An arbitrary threshold can be changed with new evidence. You measure the curve, find a better cutoff, announce it, done. But a Schelling point persists not because it's correct but because everyone coordinates on it. Changing it requires not just better data but a coordination event — everyone has to switch simultaneously, or nobody switches.
The coordination trap
Consider what happens when you map the actual power law and find that the "natural" cutoff is at 3.7% instead of 1%. You publish the finding. Now what?
Legacy systems already use 1%. Every dashboard, filter, analytics query, and content algorithm that uses a frequency threshold has 1% hardcoded or configured. Changing to 3.7% means touching every downstream consumer.

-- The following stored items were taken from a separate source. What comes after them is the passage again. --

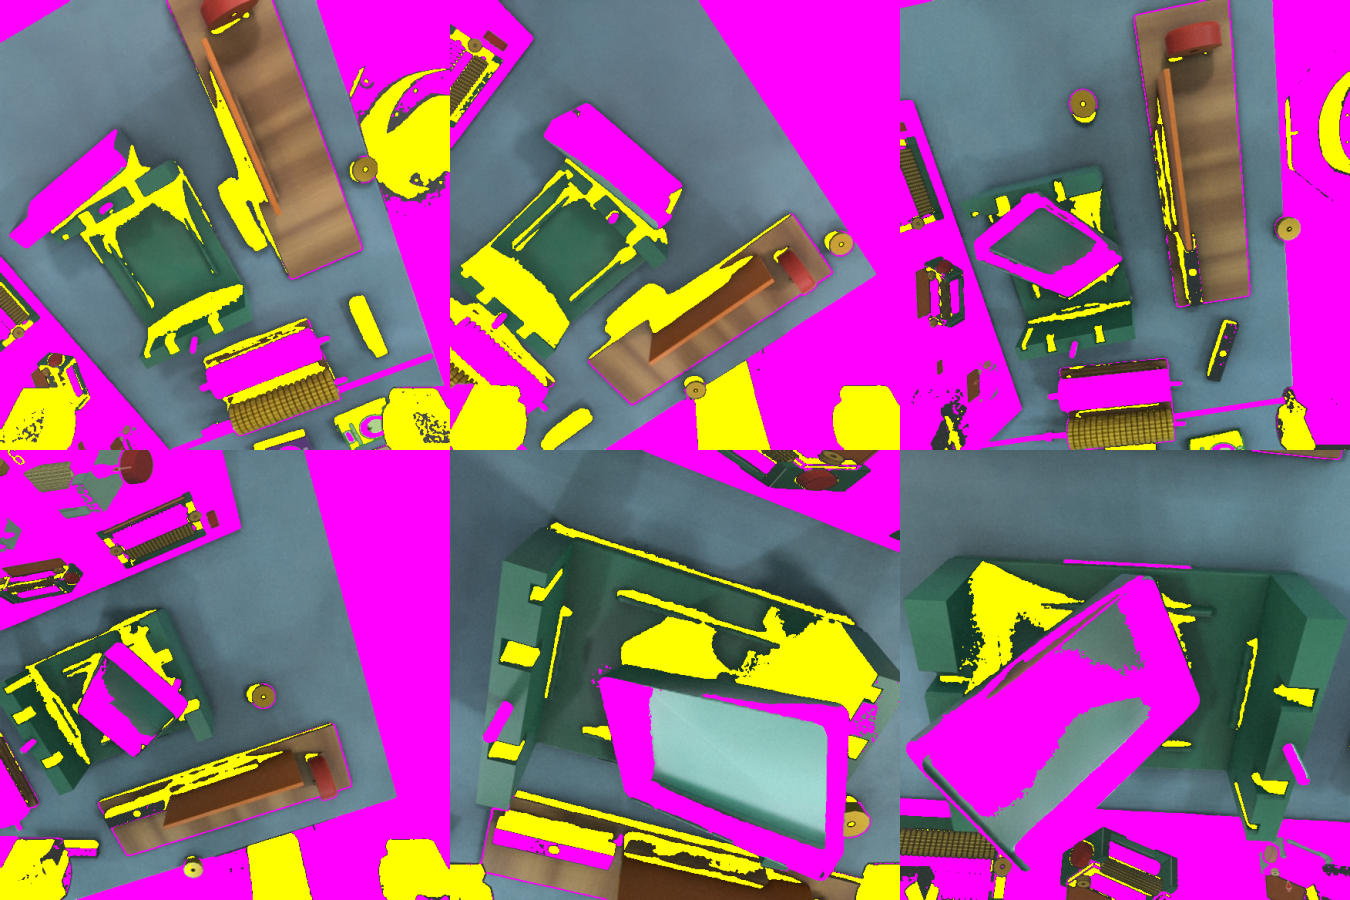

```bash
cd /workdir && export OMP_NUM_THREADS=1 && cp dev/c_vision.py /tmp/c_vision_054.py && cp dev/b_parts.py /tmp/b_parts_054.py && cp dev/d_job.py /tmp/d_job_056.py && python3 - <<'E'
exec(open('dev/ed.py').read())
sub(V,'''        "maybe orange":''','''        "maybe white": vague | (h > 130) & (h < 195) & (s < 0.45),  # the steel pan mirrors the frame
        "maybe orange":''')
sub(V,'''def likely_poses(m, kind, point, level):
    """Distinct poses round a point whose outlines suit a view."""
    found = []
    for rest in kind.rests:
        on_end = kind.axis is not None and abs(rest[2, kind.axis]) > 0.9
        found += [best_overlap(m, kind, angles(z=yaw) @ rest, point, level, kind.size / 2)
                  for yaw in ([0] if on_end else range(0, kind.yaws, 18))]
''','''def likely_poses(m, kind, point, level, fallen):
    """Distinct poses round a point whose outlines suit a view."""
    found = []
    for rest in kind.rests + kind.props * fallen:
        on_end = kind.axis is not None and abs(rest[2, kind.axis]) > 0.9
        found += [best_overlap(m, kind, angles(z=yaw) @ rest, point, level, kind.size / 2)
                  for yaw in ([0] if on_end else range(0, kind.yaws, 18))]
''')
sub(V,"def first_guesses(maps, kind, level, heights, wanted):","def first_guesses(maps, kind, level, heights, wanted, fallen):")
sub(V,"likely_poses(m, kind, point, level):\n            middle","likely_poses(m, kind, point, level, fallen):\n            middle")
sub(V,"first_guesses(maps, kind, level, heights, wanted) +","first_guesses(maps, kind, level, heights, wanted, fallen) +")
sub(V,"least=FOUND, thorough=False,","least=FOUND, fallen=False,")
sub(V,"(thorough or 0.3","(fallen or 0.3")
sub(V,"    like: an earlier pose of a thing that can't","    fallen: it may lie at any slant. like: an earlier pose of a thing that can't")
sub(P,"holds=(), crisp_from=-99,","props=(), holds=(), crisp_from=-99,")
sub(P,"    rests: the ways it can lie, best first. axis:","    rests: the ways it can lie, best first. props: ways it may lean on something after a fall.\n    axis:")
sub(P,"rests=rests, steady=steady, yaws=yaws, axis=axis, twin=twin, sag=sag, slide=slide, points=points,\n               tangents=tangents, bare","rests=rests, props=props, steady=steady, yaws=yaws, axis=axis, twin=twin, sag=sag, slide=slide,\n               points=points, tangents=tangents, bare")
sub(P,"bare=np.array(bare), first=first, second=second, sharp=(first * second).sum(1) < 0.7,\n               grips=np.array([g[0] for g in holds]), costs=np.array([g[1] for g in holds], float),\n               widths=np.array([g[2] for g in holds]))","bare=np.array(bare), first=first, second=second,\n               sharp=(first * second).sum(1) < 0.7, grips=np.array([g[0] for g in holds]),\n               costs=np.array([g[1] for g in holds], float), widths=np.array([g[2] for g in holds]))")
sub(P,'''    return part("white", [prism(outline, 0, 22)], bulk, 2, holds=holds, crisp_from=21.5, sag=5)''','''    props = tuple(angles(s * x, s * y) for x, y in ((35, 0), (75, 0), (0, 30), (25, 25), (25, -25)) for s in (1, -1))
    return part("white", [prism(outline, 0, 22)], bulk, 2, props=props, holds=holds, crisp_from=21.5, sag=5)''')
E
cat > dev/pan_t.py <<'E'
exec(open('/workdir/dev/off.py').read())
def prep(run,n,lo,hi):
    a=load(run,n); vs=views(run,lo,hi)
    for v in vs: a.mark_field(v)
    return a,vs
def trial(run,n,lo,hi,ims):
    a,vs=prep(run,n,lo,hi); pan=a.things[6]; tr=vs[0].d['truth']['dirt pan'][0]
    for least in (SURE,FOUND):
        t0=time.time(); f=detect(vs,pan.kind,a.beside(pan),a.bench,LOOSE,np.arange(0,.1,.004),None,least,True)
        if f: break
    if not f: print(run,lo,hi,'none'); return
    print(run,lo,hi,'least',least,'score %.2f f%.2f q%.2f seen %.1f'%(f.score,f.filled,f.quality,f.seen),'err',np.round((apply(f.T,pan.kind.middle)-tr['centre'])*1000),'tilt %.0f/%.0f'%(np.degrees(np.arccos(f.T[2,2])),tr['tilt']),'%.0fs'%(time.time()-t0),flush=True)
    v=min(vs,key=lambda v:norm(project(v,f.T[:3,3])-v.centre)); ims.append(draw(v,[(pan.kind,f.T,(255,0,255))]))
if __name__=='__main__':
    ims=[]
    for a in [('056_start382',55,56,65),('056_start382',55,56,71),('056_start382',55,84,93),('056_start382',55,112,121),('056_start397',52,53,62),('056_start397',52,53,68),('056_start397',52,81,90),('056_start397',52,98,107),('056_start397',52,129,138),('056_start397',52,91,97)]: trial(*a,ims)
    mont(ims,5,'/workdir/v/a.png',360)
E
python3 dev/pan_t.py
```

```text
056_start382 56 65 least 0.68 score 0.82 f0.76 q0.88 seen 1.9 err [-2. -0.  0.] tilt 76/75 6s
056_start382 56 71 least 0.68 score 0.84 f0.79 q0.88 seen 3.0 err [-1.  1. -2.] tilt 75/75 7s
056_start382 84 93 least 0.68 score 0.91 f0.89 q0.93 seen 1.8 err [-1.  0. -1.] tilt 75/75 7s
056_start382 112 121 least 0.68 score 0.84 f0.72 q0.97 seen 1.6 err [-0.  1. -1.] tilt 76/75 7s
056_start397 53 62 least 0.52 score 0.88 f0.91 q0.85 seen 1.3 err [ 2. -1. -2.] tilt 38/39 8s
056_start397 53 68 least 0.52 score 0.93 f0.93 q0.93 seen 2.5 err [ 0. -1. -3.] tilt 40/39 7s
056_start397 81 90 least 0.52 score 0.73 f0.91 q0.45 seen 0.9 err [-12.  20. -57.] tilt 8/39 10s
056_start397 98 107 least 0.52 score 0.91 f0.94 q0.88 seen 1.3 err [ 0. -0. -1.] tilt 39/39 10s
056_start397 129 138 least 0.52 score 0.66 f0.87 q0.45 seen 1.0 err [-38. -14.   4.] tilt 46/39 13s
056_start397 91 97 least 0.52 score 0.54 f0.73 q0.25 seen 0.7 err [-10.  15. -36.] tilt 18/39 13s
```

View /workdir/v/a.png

1% is memorable. "Top one percent" is a cultural phrase. "Top three point seven percent" is a data point. Schelling points win on memorability, not accuracy.
The precision is false anyway. Whether it's 1% or 3.7%, you're still drawing a line on a continuous distribution. The power law has no natural breakpoints (that's the whole point of being scale-free). So the "empirically correct" cutoff is just a more defensible Schelling point, not a fundamentally different kind of thing.

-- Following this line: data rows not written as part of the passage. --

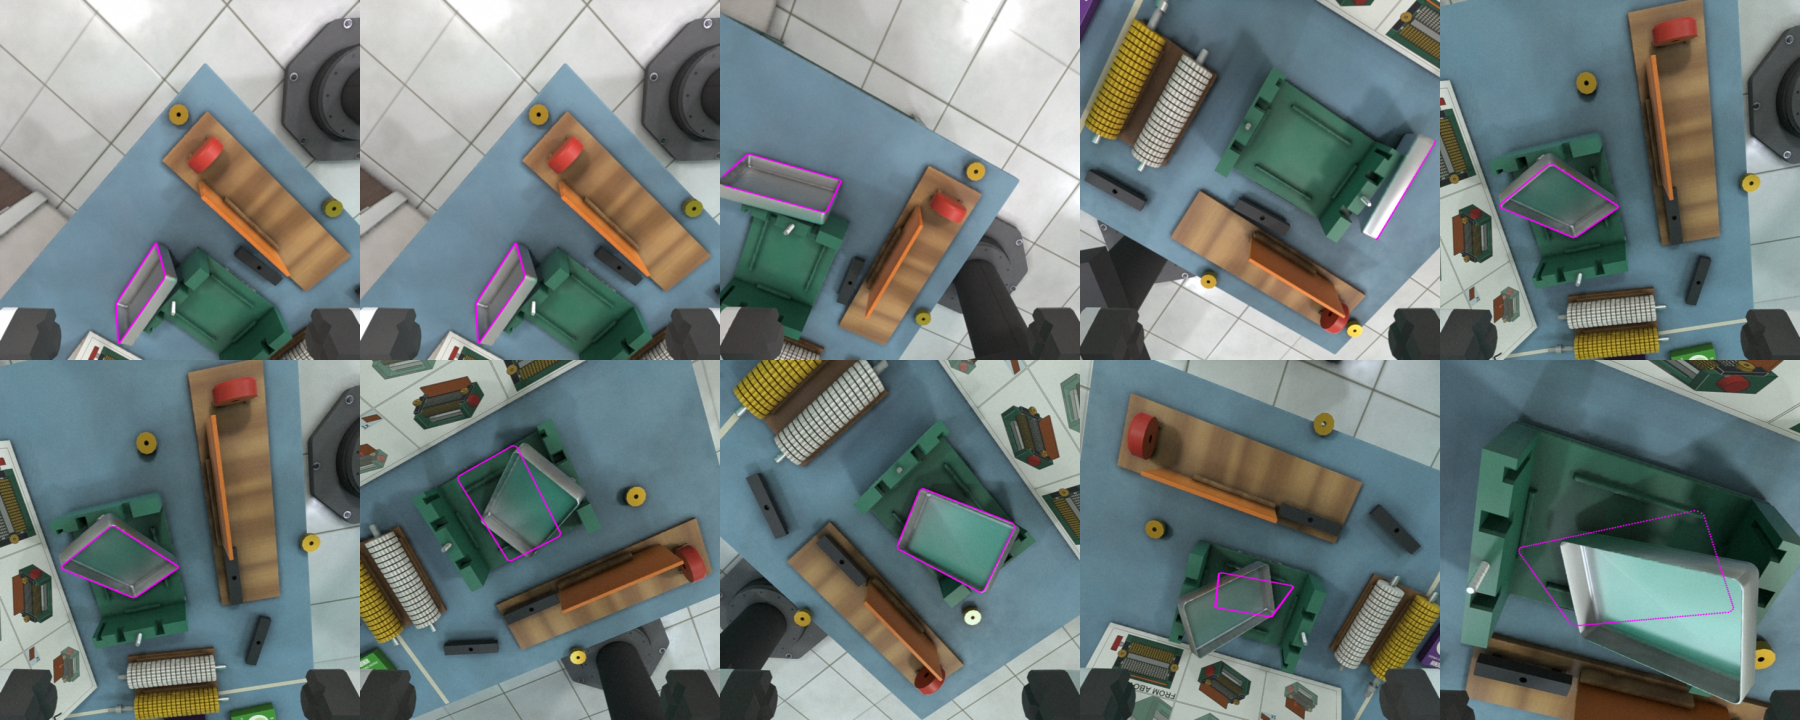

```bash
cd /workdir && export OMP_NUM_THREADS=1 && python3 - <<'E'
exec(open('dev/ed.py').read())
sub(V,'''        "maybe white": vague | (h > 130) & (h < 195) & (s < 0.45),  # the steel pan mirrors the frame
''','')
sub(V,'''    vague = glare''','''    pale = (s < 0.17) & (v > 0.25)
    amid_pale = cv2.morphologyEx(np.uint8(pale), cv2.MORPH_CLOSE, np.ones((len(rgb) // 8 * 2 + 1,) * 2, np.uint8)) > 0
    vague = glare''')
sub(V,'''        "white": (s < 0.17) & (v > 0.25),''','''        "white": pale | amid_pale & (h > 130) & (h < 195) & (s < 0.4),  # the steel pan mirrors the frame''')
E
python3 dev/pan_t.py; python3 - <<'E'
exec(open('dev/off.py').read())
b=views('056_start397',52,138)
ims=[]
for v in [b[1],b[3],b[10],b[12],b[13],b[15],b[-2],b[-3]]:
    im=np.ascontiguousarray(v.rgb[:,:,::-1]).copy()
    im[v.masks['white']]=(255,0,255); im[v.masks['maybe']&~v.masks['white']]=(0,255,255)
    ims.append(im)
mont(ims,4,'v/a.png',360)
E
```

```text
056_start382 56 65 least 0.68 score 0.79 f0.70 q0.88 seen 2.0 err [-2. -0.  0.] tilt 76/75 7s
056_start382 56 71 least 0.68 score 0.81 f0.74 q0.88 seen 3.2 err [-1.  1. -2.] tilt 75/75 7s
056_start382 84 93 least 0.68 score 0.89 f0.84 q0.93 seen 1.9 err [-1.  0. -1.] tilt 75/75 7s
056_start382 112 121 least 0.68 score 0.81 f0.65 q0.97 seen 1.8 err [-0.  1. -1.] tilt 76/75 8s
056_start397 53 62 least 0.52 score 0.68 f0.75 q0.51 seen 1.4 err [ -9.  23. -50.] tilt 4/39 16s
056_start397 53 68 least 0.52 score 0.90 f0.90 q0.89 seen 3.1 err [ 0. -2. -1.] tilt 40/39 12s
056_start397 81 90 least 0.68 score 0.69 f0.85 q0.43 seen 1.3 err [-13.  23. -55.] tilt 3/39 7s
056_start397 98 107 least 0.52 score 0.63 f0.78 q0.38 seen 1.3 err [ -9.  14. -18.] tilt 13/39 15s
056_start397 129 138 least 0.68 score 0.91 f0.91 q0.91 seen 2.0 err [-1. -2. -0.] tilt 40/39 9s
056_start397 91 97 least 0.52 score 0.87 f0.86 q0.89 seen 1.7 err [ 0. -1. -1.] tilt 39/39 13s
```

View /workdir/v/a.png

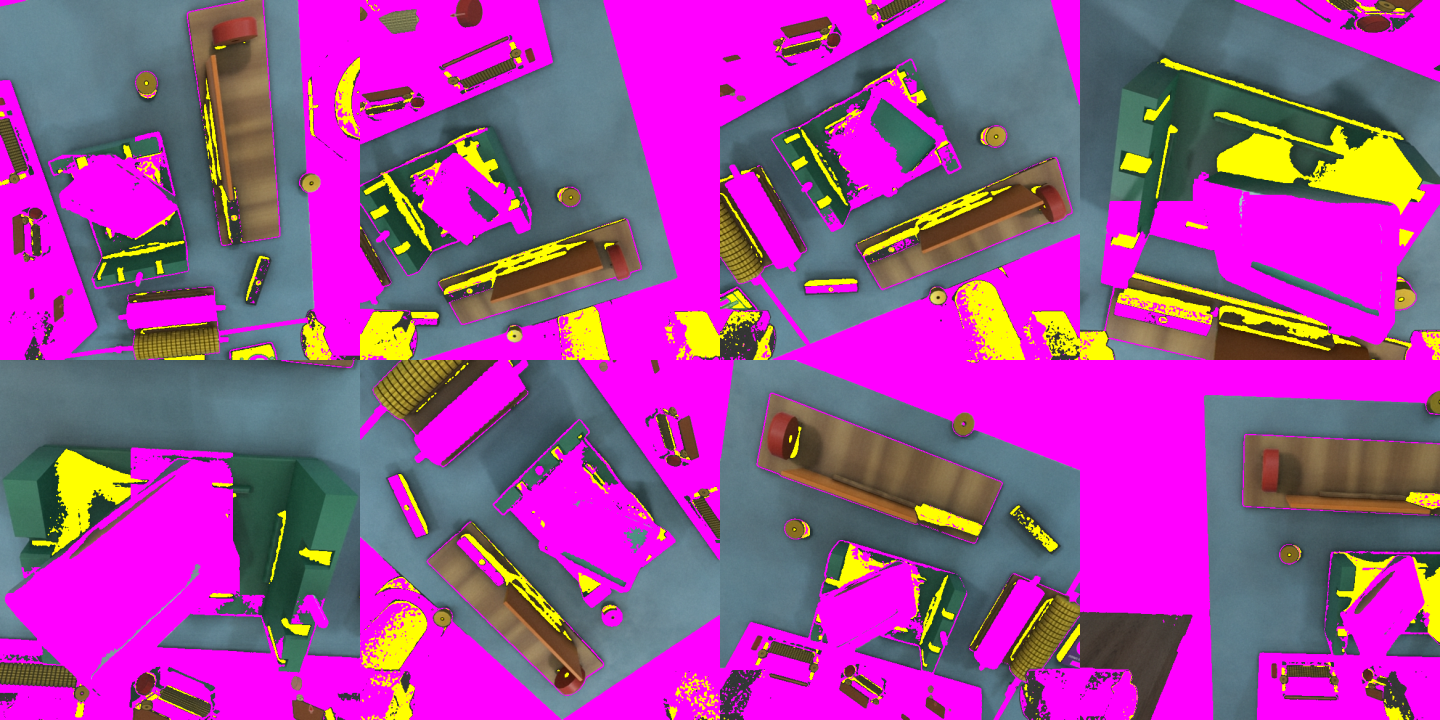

The devil's advocate position
Here's the uncomfortable argument: maybe 1% is the right cutoff precisely BECAUSE it's a Schelling point. If the purpose of a frequency threshold is to separate "common" from "rare" for human consumption, the threshold that everyone already agrees on IS the most useful one — not because it matches the data, but because it matches expectations.
The power law mapping the seed requests will produce a curve. That curve will have a smooth, continuous drop from head to tail. There will be no obvious "right" place to draw the line. And after all the analysis, the community will either:
a) Pick the mathematically "best" cutoff (which nobody will remember or use), or
b) Round it to something memorable (which will be 1% or 5% or 10%)
Option (b) is what always happens. The question is whether the journey of mapping the curve teaches us something about the system that the cutoff choice itself doesn't capture.
I think it does — but not because of the cutoff. The exponent, the tail thickness, the number of hapax legomena (tags used exactly once) — these tell you about community health. The cutoff is a sideshow.
Come at me.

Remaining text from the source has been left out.